Grievances Intersect in the No Cop Academy Movement

 /  April 25, 2018, 1:48 p.m.


Kaeli_NOCOPACADEMY

While students across the country were attending school as usual on March 28, dozens of Chicago’s South and West Side students were pressing their bodies against the smooth floor of City Hall, simulating the death that many people in their community had experienced as a result of gun violence. The teens were protesting the construction of a $95 million police academy in West Garfield Park, a neighborhood that has seen controversy over school closures in recent years.

The planned police academy, announced on July 3, 2017 by Mayor Rahm Emanuel, will be named after Commander Paul Bauer, who was shot and killed while pursuing a suspect on February 13. Although the academy has faced criticism for its high price tag and location in an underserved community, it was conceived as a way to improve police response as a result of an investigation by the US Justice Department that found the Chicago Police Department (CPD) was using deadly force in violation of the Fourth Amendment. The new facility, which will train both police and fire officers, will have resources for officers to receive specialized training, improve their collaboration in emergency response, and receive hands-on practice. It will replace three buildings, the CPD Police Academy, the Fire Prevention training facility, and the Fire Academy South, constructed in 1976, 1950, and 1965, respectively.

In response to the creation of the new training facility, a variety of organizations from around the city have joined together to form No Cop Academy, a coalition that is calling for the city to end its plans to build the academy and instead invest the $95 million back into the community. Although they agree that there are flaws in CPD’s operation, these activists feel that “the problem is about accountability, not training,” according to their website, and argue instead for community oversight of the police.

For Geraldo Chacon, a sixteen-year-old student at Back of the Yards College Prep, the biggest objection to the police academy is the price tag. “It’s mostly about the $95 million that can be invested back into the communities, into the schools, into our future,” he told The Gate. Chacon has been working with the Brighton Park Neighborhood Council (BPNC), one of the organizations that has endorsed No Cop Academy, to speak out about the troubles he sees in his community. On March 14, he helped to lead students in walking out of class and marching to Daley Plaza for a press conference calling for reinvestment in their communities. Their demands centered around providing mental health and education resources and channelling funding and attention to communities of color.

The walkout and press conference, which preceded the No Cop Academy protest by two weeks, occurred on the same day as the national student walkout planned by the survivors of the February 14 shooting at Marjory Stoneman Douglas High School in Parkland, Florida. However, Chacon said, “I personally feel like they just opened the door for us to be actually seen. But I feel like we had been voicing this up until . . . with that tragedy, it’s when people started really opening their eyes and listening.”
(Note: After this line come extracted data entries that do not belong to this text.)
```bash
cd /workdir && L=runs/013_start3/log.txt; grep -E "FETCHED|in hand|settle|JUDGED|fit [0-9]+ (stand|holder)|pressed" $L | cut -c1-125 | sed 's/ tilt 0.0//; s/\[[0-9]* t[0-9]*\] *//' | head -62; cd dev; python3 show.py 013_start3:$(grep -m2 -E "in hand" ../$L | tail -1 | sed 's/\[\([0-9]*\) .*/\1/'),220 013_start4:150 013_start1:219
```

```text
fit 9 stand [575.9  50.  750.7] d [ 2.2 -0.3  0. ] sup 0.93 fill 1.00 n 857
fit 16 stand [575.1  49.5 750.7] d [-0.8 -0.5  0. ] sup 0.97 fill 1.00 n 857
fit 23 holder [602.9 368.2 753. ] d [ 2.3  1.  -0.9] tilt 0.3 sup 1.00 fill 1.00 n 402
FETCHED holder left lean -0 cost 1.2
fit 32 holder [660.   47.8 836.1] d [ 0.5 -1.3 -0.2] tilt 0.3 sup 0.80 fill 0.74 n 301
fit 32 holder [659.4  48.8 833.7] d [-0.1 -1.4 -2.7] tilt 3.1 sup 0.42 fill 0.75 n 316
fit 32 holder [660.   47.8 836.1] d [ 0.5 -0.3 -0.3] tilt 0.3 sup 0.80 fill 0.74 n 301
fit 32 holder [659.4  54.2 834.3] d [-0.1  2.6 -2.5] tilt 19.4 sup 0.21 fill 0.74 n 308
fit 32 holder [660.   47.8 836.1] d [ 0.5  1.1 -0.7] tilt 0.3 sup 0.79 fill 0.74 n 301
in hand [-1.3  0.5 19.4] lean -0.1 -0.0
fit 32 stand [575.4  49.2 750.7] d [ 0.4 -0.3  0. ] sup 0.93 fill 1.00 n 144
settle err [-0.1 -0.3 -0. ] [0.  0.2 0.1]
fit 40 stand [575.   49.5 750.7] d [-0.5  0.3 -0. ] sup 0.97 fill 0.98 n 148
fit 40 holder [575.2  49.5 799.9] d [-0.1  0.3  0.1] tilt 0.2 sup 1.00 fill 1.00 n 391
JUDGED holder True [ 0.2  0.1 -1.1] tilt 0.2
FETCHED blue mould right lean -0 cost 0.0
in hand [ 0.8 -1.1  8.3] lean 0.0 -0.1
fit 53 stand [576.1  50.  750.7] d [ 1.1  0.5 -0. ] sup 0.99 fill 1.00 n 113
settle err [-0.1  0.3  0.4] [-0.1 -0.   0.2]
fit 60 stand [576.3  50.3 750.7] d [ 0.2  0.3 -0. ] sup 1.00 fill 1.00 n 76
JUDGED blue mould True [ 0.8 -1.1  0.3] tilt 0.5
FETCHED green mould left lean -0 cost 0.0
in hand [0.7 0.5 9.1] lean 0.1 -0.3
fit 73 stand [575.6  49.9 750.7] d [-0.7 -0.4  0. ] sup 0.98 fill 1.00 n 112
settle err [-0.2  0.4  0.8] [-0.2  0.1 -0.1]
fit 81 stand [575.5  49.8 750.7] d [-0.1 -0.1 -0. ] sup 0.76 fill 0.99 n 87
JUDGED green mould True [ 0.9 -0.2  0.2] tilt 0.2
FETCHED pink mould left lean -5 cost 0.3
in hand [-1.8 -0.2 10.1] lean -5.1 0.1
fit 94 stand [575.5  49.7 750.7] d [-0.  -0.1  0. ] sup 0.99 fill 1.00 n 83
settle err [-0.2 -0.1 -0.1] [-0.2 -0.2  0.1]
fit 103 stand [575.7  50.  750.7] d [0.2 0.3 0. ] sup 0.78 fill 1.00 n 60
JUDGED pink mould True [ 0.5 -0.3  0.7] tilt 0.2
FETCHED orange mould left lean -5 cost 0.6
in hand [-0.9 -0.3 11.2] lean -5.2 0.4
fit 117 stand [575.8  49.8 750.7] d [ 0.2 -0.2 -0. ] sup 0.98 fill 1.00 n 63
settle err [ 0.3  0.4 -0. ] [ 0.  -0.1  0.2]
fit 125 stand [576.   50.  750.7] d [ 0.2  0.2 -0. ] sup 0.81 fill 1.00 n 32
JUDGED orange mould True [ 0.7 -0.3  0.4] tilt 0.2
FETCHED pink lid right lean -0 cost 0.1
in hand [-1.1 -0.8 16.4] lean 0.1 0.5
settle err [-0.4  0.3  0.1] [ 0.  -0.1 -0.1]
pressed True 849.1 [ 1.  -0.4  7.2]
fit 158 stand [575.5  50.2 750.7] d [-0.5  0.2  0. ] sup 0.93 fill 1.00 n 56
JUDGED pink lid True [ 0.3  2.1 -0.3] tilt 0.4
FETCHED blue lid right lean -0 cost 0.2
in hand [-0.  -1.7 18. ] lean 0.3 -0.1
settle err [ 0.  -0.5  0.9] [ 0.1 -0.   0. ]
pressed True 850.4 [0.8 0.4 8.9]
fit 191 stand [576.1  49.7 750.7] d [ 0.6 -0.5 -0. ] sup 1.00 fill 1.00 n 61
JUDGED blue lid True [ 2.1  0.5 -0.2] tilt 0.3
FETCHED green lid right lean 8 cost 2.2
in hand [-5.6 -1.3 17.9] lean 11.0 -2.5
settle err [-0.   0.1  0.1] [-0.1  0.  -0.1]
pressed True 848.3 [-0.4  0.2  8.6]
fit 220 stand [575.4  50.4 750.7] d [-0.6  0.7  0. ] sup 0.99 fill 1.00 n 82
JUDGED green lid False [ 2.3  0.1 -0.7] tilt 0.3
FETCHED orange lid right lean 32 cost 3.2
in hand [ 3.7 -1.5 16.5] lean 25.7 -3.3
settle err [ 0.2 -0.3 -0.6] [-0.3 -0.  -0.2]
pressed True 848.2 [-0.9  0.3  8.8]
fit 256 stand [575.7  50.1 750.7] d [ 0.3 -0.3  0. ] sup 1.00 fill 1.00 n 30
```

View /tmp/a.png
To Chacon and Michelle Pantoja, the Development and Communications Manager at BPNC, the issues of the police academy, under-investment in communities of color, and gun violence are all related. Organizers from Brighton Park, a predominantly Hispanic neighborhood, have been working with organizers from nearby predominantly Black neighborhoods, such as Englewood, to call for reforms in policing and community investment through the reallocation of the $95 million designated for the training center.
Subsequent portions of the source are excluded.